The Future of Work: 7 Predictions for 2021 and Beyond

The Future of Work: 7 Predictions for 2021 and Beyond feature image

2021 is a welcome new beginning for many after a rocky 2020. The foundations of modern office culture were seriously impacted by government-induced lockdowns, shifts in consumer behavior, and other measures taken voluntarily to reduce public health risks. At the same time, technological infrastructure for everything from teleconferencing to mobile ordering grew, leaving us with a major leap forward in tech and a world that must decide what to do with that new capacity. Here are just a few of the ways that experts are seeing the future of work in 2021 and beyond in response to the many changes that 2020 brought.

Continued Growth of Tech-Centric, Knowledge Work Sectors

There's no getting around it: jobs that involve coding, software development, and maintaining tech infrastructure over time are going to continue to grow. Given how much of life went "online" during the pandemic, sectors that previously relied on less tech, like restaurants, became centers of tech work as well, with people needed to work for improved point of sale systems, delivery apps, and more. If you want to predict how work is going to change, expect that more and more of the jobs that we traditionally think of as not desk jobs will have some form of technological component; even the electrician or HVAC repair person who might have focused on working with his hands in the past may now take payment via a tablet and need a working knowledge of wifi-enabled smart home technology.

Core Hours Gain Traction

The trend toward having core hours, a small subset within what is usually termed "business hours" when most if not all of a given company is available and working, is likely to keep growing. With the caregiving burdens that emerged in 2020, being able to count on contact with a team member was no longer a given, and companies have now transitioned to accept that more flexibility in work schedules is a valuable perk and not that detrimental to their teams. Instead, hours like Monday through Thursday, 10am to 3pm as core hours offer the benefits of knowing you can immediately contact someone at work during a particular time, while allowing team members to fit the rest of their hours in around their unique life schedules.

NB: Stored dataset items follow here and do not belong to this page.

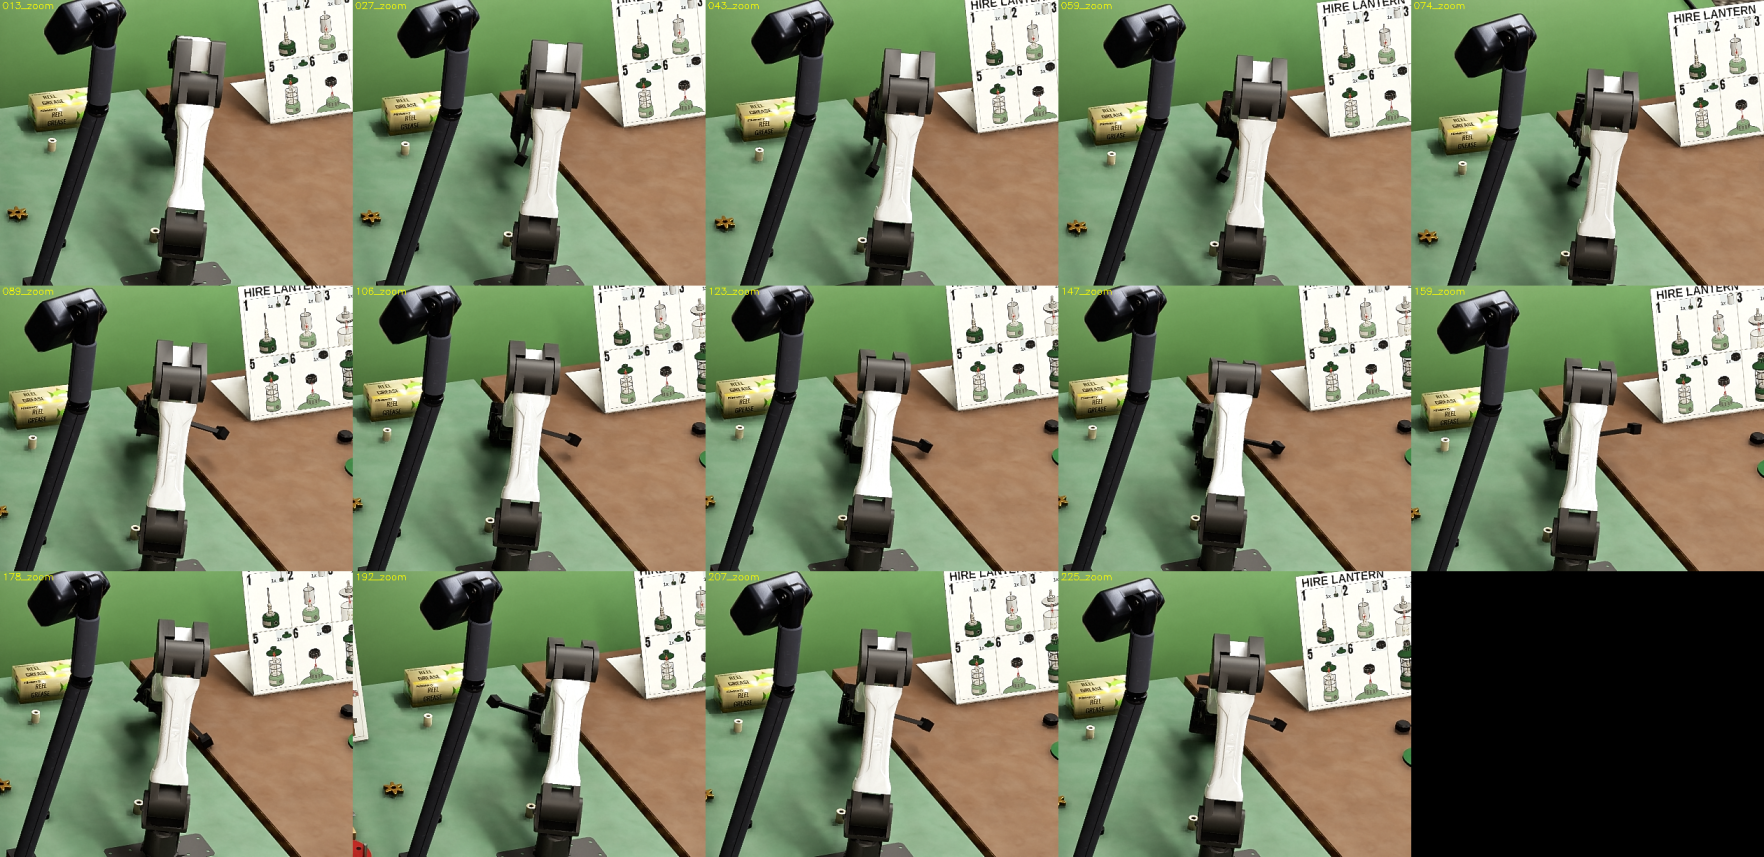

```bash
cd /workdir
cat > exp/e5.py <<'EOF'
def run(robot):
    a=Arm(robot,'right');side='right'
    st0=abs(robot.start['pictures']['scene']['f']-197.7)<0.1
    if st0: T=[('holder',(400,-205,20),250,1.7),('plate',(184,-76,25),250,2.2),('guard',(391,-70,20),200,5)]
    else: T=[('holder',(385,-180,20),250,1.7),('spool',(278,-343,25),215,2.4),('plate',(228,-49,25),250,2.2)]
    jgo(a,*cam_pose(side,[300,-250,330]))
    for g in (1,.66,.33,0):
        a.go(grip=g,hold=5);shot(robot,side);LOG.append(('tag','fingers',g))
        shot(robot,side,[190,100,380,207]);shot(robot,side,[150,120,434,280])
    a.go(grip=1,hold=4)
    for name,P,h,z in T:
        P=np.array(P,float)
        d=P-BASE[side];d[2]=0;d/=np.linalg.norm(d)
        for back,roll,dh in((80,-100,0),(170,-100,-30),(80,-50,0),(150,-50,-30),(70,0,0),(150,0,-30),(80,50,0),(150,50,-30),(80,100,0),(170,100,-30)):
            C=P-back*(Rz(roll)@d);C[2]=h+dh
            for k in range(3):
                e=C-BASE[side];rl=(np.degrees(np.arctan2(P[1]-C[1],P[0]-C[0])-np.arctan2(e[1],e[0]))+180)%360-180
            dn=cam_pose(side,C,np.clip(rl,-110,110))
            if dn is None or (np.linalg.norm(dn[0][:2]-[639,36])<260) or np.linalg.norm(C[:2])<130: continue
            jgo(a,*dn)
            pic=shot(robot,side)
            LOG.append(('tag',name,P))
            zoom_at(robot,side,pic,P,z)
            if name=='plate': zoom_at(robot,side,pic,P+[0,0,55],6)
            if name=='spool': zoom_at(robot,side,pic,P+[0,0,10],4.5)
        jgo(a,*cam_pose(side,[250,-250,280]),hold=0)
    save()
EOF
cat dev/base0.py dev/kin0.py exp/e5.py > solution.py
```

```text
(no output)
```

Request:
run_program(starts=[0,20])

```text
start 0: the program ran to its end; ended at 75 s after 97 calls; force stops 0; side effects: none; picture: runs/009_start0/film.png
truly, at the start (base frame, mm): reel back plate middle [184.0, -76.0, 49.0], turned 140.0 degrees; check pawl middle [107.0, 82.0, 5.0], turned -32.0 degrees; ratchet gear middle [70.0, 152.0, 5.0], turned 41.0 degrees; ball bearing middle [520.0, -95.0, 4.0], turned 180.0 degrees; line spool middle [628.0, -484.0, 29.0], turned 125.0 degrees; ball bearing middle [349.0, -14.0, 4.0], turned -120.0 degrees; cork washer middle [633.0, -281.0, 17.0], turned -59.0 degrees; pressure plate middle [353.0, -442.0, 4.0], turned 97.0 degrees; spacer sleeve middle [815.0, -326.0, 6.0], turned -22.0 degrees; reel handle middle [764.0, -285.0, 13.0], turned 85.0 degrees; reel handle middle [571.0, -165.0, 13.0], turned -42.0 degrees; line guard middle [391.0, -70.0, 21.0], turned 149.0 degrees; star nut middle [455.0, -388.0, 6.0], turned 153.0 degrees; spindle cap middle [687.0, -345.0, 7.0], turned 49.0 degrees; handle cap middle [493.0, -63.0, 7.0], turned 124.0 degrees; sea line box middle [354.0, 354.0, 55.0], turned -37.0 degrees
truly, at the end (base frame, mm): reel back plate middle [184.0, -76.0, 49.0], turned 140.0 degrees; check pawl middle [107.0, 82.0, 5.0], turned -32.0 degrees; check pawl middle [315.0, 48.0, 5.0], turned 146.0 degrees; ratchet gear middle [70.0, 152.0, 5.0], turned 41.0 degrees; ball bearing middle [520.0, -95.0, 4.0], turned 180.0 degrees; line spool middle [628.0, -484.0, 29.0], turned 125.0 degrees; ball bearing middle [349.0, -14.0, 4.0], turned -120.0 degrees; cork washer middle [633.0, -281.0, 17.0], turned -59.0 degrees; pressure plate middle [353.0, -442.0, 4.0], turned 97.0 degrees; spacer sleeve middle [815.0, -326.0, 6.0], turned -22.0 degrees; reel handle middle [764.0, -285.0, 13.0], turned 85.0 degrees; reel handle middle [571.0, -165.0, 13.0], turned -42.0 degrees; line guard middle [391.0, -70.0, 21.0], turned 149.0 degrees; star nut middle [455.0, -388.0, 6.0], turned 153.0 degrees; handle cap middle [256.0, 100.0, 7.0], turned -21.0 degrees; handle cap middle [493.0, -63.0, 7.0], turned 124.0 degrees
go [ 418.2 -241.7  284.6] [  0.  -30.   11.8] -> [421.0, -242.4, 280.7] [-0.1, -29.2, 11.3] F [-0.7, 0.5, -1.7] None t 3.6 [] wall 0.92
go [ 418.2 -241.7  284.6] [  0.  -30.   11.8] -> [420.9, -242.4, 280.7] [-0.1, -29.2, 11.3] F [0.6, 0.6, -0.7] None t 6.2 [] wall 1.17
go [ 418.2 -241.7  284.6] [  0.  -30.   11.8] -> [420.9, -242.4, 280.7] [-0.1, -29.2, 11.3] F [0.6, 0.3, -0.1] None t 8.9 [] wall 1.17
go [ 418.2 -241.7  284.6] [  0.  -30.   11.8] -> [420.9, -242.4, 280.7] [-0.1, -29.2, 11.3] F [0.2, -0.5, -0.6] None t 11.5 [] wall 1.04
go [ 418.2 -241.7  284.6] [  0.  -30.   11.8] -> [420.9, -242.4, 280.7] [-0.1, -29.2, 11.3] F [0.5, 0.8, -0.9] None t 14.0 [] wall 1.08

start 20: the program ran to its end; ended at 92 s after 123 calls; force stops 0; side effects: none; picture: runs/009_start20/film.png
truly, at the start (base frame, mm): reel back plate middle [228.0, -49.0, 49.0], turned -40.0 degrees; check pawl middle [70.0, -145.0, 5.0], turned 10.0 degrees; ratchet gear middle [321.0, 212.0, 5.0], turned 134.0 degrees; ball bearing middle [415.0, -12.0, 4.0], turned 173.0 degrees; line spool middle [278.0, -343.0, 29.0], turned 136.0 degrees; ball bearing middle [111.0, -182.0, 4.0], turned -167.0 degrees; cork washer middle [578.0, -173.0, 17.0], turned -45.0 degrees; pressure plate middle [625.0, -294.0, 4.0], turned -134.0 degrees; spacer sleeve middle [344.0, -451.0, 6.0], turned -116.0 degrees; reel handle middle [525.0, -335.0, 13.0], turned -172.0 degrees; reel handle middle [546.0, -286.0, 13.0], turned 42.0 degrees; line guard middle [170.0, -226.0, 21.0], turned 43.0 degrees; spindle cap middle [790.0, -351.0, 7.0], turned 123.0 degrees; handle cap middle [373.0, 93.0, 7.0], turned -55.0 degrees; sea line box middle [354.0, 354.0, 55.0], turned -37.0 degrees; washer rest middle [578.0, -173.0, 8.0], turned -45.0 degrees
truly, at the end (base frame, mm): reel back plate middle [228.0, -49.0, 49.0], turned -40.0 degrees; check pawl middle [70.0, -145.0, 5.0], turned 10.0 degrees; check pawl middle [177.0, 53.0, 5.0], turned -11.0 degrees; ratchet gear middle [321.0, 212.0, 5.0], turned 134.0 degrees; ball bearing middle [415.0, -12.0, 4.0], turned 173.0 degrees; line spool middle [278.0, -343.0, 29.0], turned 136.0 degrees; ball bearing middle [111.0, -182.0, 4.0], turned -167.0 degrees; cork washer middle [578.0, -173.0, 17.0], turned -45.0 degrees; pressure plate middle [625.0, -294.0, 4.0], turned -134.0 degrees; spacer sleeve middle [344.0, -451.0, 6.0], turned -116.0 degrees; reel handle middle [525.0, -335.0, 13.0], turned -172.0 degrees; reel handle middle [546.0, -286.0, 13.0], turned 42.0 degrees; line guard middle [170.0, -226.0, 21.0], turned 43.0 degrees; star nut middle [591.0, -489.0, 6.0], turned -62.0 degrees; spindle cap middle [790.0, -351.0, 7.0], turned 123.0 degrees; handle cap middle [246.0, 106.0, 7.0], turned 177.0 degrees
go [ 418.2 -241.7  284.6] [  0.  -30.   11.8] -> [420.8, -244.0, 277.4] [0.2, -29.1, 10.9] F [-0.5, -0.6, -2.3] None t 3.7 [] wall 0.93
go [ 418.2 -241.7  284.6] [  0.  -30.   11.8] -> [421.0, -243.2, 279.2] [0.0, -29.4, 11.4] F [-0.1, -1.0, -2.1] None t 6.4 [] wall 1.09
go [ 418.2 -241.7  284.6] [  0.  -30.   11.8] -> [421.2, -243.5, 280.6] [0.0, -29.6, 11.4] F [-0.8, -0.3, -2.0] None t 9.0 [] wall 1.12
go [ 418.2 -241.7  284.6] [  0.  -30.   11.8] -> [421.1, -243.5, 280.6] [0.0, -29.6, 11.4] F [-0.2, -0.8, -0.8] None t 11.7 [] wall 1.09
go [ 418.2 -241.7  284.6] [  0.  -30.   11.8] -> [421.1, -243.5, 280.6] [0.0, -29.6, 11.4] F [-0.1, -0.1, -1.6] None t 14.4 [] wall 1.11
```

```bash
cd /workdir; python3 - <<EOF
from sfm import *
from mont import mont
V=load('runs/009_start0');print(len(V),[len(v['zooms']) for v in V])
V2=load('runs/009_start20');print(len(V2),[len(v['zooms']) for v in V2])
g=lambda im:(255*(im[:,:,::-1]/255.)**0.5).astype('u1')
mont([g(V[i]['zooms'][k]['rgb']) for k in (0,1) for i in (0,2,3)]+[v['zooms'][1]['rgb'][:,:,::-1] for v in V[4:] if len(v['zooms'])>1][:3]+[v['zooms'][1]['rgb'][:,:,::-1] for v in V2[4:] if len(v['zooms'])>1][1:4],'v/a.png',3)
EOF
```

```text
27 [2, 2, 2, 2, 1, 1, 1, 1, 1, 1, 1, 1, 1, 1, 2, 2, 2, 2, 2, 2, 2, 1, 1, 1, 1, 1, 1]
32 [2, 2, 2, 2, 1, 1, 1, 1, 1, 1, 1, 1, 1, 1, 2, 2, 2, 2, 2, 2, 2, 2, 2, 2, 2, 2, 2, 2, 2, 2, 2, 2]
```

Mobile Reachability Blurs The Lines of "Hours-Based" Coverage

While this "core hours" model may be coming along, hours-based coverage has also come into question and is likely to further blur in the coming years. When most individuals were spending time at home instead of having out-of-home commitments in 2020, some management teams saw a rise in interaction outside of traditional work hours. The ability to contact team members via email or instant-messaging apps at all times of day or night meant that many people grew to have an 'on-call' aspect to their jobs, even if informally.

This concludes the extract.